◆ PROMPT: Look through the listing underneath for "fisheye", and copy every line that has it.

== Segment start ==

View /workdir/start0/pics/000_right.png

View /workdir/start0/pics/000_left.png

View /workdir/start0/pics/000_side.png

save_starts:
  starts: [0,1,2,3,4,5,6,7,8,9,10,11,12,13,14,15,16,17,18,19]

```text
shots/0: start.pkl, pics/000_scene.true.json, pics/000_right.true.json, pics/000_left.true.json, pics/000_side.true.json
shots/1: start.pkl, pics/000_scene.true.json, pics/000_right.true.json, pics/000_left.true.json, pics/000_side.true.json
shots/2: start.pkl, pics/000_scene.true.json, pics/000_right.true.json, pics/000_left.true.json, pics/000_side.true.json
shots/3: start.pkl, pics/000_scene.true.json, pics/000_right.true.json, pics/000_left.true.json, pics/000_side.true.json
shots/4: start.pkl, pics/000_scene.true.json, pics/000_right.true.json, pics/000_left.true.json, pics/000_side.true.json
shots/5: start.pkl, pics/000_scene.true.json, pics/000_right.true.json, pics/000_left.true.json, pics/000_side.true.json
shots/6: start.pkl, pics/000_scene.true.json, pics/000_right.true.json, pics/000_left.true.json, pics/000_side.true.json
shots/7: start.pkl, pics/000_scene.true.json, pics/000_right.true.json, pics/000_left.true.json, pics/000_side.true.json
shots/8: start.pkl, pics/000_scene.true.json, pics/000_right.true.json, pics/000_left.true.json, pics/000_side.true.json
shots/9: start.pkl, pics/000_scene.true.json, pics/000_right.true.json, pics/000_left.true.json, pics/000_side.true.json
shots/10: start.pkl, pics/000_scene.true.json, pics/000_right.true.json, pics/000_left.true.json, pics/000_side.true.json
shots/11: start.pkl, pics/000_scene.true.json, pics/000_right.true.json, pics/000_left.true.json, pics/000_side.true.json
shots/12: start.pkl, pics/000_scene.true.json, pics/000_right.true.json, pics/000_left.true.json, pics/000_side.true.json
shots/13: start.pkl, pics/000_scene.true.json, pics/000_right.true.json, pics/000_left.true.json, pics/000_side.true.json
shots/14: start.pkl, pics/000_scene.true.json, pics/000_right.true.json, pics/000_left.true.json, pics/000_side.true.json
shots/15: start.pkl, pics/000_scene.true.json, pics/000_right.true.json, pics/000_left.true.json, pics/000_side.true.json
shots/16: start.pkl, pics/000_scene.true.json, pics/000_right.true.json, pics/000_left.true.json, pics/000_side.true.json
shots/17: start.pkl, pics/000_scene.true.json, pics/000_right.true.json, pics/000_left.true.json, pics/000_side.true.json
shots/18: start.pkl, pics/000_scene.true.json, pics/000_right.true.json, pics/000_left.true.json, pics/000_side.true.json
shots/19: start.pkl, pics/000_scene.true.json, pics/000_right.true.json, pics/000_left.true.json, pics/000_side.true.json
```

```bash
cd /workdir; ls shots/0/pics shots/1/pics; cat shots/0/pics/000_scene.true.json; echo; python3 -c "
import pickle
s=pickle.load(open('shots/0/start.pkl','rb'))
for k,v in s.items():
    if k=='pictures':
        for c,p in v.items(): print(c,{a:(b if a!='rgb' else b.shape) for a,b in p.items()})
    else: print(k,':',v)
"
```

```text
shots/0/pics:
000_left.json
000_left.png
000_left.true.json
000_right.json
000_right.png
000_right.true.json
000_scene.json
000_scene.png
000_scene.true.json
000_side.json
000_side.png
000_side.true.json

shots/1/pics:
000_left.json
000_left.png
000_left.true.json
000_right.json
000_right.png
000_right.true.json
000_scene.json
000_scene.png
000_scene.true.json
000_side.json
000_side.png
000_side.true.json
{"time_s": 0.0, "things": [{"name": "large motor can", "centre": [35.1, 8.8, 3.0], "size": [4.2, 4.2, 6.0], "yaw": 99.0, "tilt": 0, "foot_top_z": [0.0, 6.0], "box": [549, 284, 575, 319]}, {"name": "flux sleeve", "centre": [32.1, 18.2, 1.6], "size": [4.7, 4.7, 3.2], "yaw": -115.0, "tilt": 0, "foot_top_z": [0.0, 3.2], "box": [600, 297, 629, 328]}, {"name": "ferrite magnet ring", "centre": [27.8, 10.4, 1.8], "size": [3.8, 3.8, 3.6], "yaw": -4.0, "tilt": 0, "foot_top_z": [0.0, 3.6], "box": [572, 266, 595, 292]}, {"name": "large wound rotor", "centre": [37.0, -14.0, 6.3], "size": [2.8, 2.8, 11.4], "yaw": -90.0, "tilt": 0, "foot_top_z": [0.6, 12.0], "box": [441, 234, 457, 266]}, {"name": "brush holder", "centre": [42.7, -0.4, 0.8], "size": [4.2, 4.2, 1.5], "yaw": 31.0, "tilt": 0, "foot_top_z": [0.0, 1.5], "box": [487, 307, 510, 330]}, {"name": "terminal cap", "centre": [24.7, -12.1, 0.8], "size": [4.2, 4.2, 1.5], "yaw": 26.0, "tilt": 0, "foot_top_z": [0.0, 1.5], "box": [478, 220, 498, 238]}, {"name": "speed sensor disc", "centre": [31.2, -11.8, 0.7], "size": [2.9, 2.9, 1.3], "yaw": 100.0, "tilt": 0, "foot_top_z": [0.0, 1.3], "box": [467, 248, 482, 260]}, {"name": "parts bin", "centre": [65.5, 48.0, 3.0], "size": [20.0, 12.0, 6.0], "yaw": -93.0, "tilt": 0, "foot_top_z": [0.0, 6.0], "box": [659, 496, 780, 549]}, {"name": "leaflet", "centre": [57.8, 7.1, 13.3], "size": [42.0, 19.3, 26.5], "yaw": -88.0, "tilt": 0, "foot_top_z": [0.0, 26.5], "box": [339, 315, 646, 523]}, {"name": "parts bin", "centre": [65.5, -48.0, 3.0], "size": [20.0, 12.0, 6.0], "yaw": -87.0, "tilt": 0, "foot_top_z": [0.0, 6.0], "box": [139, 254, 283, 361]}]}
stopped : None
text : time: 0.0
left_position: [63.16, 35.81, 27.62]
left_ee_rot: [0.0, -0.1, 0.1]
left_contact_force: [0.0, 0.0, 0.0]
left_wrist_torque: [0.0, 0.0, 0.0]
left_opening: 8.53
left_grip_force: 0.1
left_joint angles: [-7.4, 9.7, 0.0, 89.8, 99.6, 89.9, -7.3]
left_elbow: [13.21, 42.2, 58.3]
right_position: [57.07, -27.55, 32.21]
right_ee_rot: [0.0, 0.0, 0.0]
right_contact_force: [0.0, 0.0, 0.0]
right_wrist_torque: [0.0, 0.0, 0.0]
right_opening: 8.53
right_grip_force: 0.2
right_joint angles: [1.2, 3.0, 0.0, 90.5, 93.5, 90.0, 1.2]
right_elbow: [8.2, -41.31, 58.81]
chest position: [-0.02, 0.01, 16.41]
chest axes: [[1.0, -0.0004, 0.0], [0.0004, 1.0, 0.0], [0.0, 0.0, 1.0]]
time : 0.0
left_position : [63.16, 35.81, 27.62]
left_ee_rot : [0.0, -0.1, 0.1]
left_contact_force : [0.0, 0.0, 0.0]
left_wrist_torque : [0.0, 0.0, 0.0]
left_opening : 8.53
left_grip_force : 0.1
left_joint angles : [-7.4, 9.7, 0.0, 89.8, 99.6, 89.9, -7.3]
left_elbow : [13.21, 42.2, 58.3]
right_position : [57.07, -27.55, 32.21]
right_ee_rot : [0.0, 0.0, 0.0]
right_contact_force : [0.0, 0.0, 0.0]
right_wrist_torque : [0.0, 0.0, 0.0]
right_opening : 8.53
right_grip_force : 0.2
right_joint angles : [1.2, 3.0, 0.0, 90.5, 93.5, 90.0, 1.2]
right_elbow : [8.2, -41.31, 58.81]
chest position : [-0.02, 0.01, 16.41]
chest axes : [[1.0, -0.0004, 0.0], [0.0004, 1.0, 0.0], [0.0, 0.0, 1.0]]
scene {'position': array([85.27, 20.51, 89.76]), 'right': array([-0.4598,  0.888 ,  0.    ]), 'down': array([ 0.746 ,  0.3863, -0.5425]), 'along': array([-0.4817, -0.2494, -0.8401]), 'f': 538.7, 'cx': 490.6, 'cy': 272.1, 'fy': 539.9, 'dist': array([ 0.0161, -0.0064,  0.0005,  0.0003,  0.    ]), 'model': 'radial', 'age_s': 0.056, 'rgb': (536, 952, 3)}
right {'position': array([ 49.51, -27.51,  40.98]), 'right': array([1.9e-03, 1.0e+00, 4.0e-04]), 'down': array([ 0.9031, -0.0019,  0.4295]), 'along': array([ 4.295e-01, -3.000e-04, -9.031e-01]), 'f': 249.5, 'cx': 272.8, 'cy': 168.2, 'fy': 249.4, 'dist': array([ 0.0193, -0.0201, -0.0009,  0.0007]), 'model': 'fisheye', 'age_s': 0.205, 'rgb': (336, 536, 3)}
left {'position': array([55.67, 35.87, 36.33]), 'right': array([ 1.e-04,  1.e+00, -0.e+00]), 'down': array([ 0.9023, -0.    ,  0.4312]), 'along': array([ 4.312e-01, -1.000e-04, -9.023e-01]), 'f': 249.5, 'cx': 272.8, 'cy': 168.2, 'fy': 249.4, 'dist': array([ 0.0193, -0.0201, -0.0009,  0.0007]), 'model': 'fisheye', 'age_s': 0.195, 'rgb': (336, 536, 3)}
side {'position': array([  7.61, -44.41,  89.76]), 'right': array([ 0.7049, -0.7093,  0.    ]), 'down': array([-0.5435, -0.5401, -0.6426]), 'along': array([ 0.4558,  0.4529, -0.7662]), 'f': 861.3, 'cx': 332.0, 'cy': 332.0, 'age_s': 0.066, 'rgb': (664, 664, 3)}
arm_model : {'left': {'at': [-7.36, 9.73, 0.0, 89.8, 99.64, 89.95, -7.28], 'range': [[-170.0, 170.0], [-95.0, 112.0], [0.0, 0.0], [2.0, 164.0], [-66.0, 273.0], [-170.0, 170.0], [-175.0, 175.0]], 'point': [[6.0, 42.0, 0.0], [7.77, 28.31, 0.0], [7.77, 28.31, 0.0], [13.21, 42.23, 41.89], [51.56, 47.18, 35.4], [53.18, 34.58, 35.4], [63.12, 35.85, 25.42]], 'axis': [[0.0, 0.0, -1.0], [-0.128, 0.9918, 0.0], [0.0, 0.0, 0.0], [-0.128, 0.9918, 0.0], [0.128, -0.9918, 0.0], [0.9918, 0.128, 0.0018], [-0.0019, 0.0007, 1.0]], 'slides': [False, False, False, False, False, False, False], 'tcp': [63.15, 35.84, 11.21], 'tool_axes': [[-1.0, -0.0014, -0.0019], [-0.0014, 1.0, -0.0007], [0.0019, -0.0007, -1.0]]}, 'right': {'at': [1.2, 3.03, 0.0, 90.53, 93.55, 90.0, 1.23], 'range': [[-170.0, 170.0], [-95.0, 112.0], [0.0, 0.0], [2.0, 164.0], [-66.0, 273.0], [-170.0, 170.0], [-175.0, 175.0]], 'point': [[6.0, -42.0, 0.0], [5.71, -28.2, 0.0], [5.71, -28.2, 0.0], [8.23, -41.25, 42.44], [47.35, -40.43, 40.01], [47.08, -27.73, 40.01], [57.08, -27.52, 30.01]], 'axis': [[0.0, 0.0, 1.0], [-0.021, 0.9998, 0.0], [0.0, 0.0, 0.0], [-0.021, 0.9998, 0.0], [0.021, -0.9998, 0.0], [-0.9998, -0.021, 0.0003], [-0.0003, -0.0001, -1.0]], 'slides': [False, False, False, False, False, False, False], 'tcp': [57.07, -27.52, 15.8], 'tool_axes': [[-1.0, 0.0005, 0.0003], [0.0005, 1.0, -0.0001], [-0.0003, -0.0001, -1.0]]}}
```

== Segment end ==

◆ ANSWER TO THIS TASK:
right {'position': array([ 49.51, -27.51,  40.98]), 'right': array([1.9e-03, 1.0e+00, 4.0e-04]), 'down': array([ 0.9031, -0.0019,  0.4295]), 'along': array([ 4.295e-01, -3.000e-04, -9.031e-01]), 'f': 249.5, 'cx': 272.8, 'cy': 168.2, 'fy': 249.4, 'dist': array([ 0.0193, -0.0201, -0.0009,  0.0007]), 'model': 'fisheye', 'age_s': 0.205, 'rgb': (336, 536, 3)}
left {'position': array([55.67, 35.87, 36.33]), 'right': array([ 1.e-04,  1.e+00, -0.e+00]), 'down': array([ 0.9023, -0.    ,  0.4312]), 'along': array([ 4.312e-01, -1.000e-04, -9.023e-01]), 'f': 249.5, 'cx': 272.8, 'cy': 168.2, 'fy': 249.4, 'dist': array([ 0.0193, -0.0201, -0.0009,  0.0007]), 'model': 'fisheye', 'age_s': 0.195, 'rgb': (336, 536, 3)}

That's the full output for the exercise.